Про буран, рыбалку и память дырявую

Владимир Игнатьевич Черданцев
     - Ты, отец, дров то, занес бы побольше к вечеру. Ой, чует моё сердце, буран к ночи разыграется не на шутку. Поясницу ломит, спасу нет. Ты уж дровишек то, беремя три, занеси, не поленись. Чем черт не шутит.

     - Ну, каждый, божий день тебе, мать, что-нибудь, да померещится. Какой еще буран? Поземка только на дворе.

     - Ох, не к добру все мои косточки ноют. Делай, что говорю, не перечь.

     - Ладно. Ты, Зинаида, пошарь вокруг себя на печке то, поищи мои пимы, схожу за дровами. Я их сушить давеча поставил. У трубы посмотри.

      Сидя на голбчике, дед Максим погладил, примостившегося рядом кота, старого, полуслепого, как и сами хозяева. Сколько лет ему, даже старики не припомнят теперь. Сброшенные с печки валенки, в аккурат, угодили  деду Максиму по загорбку, коту по голове. Испуганно мяукнув, кот моментально исчез в дыре, что напрямки в подпол, его кошачью епархию, где он ведет многолетнюю войну с хомяками и прочей нечистью.

         А чтобы доказать, что не зря он свой хлеб ест, и старые кости на печи греет рядом с бабкой, он, пойманных хомяков, обязательно выкладывал на видное место. Знай, мол, наших, работаем! Искренне недоумевал, почему хозяева проявляют неудовольствие, ругая его за это, выбрасывая этих тварей на улицу.

         Накинув на себя лопатину, и натянув на голову, видавшую виды, шапчонку, дед Максим поплелся за дровами. Изрядно продрог, пока из поленницы беремя дров набрал. С грохотом вывалил их под шесток.

      - Да, мать! Не врут твои больные косточки. Что-то страшное намечается, ветрище то, какой подул. Прям хиус! Пожалуй, еще разок схожу.
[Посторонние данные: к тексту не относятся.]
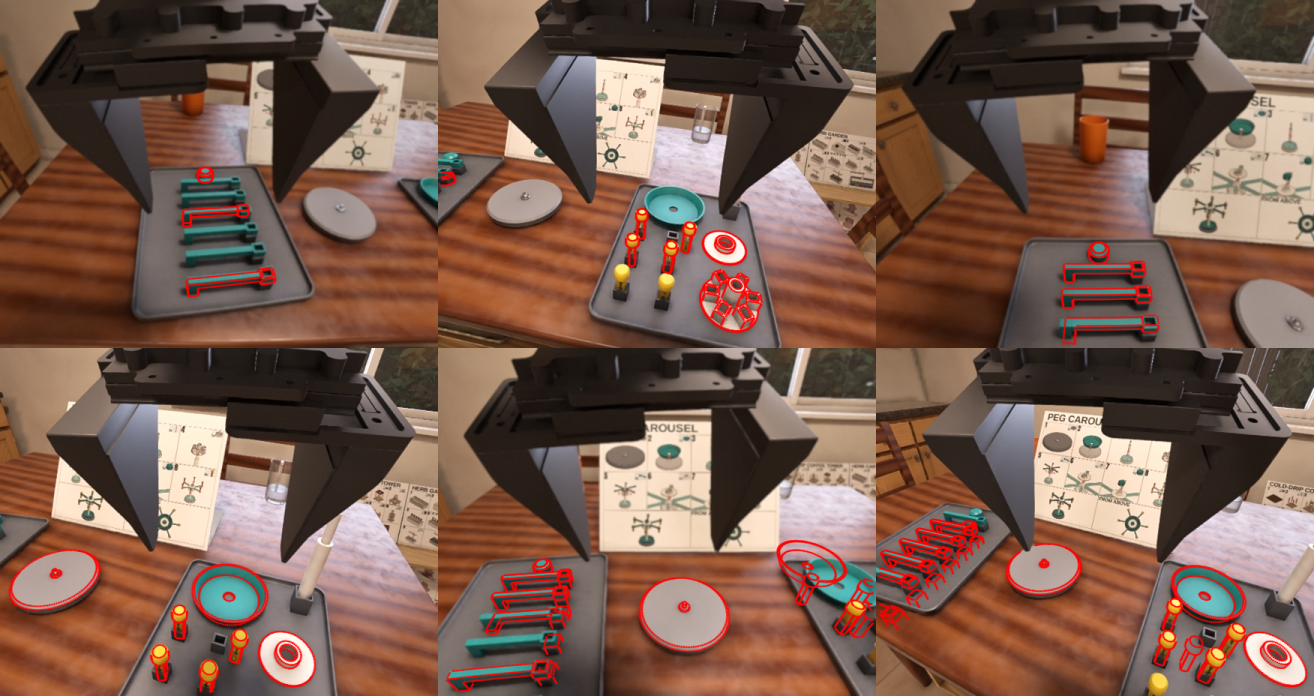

     Зимой быстро темнеет, а с бураном еще быстрей. Завьюжило так, что света белого, враз, видно не стало. Покосившийся домишко стариков скрипел и стонал, изо всех сил сопротивляясь неистовому ветру.      Наверху, на крыше, громко и противно хлопал полуоторванный лист жести.

      Дед Максим, только-только, успел печь растопить, как вдруг свет электрический погас. Немудрено, провода натянуты кое-как, значит, опять где-то оборвались эти “сопли” никудышные. Чертыхнувшись, старик полез под лавку, где всегда стояла керосиновая лампа. Нашарив, поставил на стол. Зажег. Сквозь закопченное стекло, проступили очертания стен избы. Запахло горевшей соляркой. Давно не продавался в деревне керосин, вот и приспособились жители деревни  лампы, соляркой от тракторов, заправлять.

    - Да погаси ты ее, отец. Вонь, то какая пошла, дышать нечем. Вон от печки и то больше света.

     И действительно, разгоревшиеся дрова в печке, весело трещали. Иногда,  из печи вылетал горящий уголек, и, описав небольшую дугу, падал на пол. На стенах бедненького жилища блики плясали всевозможные, нарисованные светом от печи.

     Стало теплее. А за стенами старого дома творилось что-то страшное. Ветер свистел и завывал на все голоса, дом и тот, кажется, стонал,  всеми силенками своими, пытался выстоять против разбушевавшейся стихии. Старел и он, вместе с хозяевами. С каждым годом и ему всё труднее становилось жить. Вот и сейчас, кажись, уже пару досок недосчитался с крыши своей, сорвала и унесла прочь эта снежная круговерть.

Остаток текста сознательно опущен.